Хотя замечания, сделанные мною при церемонии вступления в должность, заслужили явное одобрение моего непосредственного начальника министра армии Стивенса, впоследствии я не заметил почти никаких признаков, показывающих, что к ним прислушался министр обороны Вильсон. Когда я представил Вильсону смету расходов на армию и высказал при этом мнение, что любой меньший бюджет опасно ослабил бы способность армии выполнить обязательства правительства Соединенных Штатов, он не согласился с моим толкованием вопроса о сущности этих обязательств. Позднее мне сообщили, что ассигнования будут урезаны примерно на два миллиарда долларов и соответственно будет сокращен личный состав армии.

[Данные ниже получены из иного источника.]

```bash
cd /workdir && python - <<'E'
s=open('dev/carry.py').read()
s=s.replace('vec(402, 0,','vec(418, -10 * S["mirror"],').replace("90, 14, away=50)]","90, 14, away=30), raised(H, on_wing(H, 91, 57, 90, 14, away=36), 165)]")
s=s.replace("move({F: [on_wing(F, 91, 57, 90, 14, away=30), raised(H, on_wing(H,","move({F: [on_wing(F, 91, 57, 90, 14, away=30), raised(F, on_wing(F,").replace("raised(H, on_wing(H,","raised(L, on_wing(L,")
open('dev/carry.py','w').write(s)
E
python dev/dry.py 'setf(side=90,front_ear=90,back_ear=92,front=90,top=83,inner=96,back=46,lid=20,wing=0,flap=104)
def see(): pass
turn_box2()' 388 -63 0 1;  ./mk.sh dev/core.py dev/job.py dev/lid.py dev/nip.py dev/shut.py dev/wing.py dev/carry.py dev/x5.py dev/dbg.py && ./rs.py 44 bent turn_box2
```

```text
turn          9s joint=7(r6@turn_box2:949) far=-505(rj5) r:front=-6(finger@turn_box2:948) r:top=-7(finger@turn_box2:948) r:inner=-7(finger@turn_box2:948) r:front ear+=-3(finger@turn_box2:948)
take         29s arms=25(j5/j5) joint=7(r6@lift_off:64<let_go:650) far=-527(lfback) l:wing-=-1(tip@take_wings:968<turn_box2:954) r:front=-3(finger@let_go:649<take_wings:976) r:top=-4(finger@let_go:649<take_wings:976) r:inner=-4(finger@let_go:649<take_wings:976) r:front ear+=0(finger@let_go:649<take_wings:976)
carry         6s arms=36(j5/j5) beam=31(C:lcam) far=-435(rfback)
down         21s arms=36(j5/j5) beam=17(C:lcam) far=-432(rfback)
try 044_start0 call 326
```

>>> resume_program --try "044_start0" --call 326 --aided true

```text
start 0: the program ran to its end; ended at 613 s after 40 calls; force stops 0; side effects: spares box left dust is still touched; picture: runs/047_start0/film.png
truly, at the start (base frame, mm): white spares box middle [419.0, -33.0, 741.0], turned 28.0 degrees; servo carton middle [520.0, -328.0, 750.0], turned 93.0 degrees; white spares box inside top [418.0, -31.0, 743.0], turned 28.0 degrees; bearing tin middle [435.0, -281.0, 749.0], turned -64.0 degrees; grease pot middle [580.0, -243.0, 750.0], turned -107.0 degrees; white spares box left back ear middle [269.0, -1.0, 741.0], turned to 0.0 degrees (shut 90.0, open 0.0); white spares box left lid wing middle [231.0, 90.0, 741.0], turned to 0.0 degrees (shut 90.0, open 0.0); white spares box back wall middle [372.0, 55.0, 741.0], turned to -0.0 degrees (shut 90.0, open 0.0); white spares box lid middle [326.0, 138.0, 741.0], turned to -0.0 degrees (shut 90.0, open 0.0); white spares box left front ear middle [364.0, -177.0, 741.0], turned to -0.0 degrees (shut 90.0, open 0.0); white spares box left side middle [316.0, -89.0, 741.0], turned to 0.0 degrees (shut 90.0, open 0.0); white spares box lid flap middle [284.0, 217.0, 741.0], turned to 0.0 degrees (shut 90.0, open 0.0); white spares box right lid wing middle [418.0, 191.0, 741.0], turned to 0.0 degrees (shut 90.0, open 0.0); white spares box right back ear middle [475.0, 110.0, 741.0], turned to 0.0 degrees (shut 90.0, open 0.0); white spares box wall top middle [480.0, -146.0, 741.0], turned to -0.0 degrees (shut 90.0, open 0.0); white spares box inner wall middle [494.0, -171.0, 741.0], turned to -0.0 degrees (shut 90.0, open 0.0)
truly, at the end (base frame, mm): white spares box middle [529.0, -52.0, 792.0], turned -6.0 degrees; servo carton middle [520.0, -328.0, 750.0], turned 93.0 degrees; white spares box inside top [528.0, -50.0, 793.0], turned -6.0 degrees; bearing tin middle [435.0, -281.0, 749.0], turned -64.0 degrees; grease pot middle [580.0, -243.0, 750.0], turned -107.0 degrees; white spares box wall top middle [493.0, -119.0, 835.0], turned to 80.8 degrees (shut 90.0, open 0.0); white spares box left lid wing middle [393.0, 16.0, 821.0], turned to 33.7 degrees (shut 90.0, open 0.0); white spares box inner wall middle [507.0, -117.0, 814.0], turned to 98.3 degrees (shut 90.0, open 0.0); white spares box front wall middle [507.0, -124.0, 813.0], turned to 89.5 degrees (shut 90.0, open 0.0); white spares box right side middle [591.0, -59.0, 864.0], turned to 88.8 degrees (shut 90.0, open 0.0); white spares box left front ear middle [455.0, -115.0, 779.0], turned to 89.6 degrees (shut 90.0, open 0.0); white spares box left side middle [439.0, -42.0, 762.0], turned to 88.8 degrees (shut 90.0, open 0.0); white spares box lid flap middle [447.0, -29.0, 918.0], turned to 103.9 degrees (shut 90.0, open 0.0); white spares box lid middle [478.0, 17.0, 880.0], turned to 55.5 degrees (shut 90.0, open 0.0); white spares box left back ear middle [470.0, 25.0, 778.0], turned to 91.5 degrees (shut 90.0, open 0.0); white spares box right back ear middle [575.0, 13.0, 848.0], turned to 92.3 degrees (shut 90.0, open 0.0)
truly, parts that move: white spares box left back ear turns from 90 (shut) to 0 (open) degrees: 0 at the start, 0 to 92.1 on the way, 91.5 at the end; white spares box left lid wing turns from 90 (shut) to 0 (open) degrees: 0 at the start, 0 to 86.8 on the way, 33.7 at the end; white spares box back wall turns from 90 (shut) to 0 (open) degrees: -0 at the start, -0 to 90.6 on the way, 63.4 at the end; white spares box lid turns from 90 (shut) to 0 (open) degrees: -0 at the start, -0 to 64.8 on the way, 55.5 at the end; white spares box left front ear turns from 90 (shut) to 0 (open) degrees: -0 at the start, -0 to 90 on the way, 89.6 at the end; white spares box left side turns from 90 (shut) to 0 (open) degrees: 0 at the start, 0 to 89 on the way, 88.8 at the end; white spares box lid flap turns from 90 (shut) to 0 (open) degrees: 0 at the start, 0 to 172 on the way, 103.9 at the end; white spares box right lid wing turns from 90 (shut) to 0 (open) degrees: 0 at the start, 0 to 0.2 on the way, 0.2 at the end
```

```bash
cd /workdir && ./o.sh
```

В этом рассуждении я не видел никакой логики. Мое замешательство было усилено тем обстоятельством, что в то время как бюджет армии был снижен, экономисты с благословения правительства приветствовали величайший бум в стране, предсказывая в течение ближайших пяти лет повышение стоимости национальной продукции с 360 до 500 миллиардов долларов. Но ведь если это соответствовало истине, то тем более выделение дополнительно двух миллиардов долларов в бюджет армии не могло привести к банкротству страны.

Затем истинная подоплека этого дошла до моего сознания — военный бюджет основывался не столько на военных потребностях или экономических возможностях страны, сколько на политических соображениях.

Тот факт, что 76 процентов предполагаемого сокращения бюджета падало на фонды, представляемые армии, показал мне, что нам снова грозит опасность допустить ту серьезную ошибку, которая столь дорого обошлась нам в борьбе против слабейшего врага в первые несколько месяцев Корейской войны. Нами опять овладела тревожная иллюзия — туманная надежда на авиацию, которая, имея на вооружении атомные и водородные бомбы, якобы могла спасти нас в случае затруднений.

Я не могу представить себе более опасной точки зрения, ибо, разделяя ее, мы приближаемся к войне.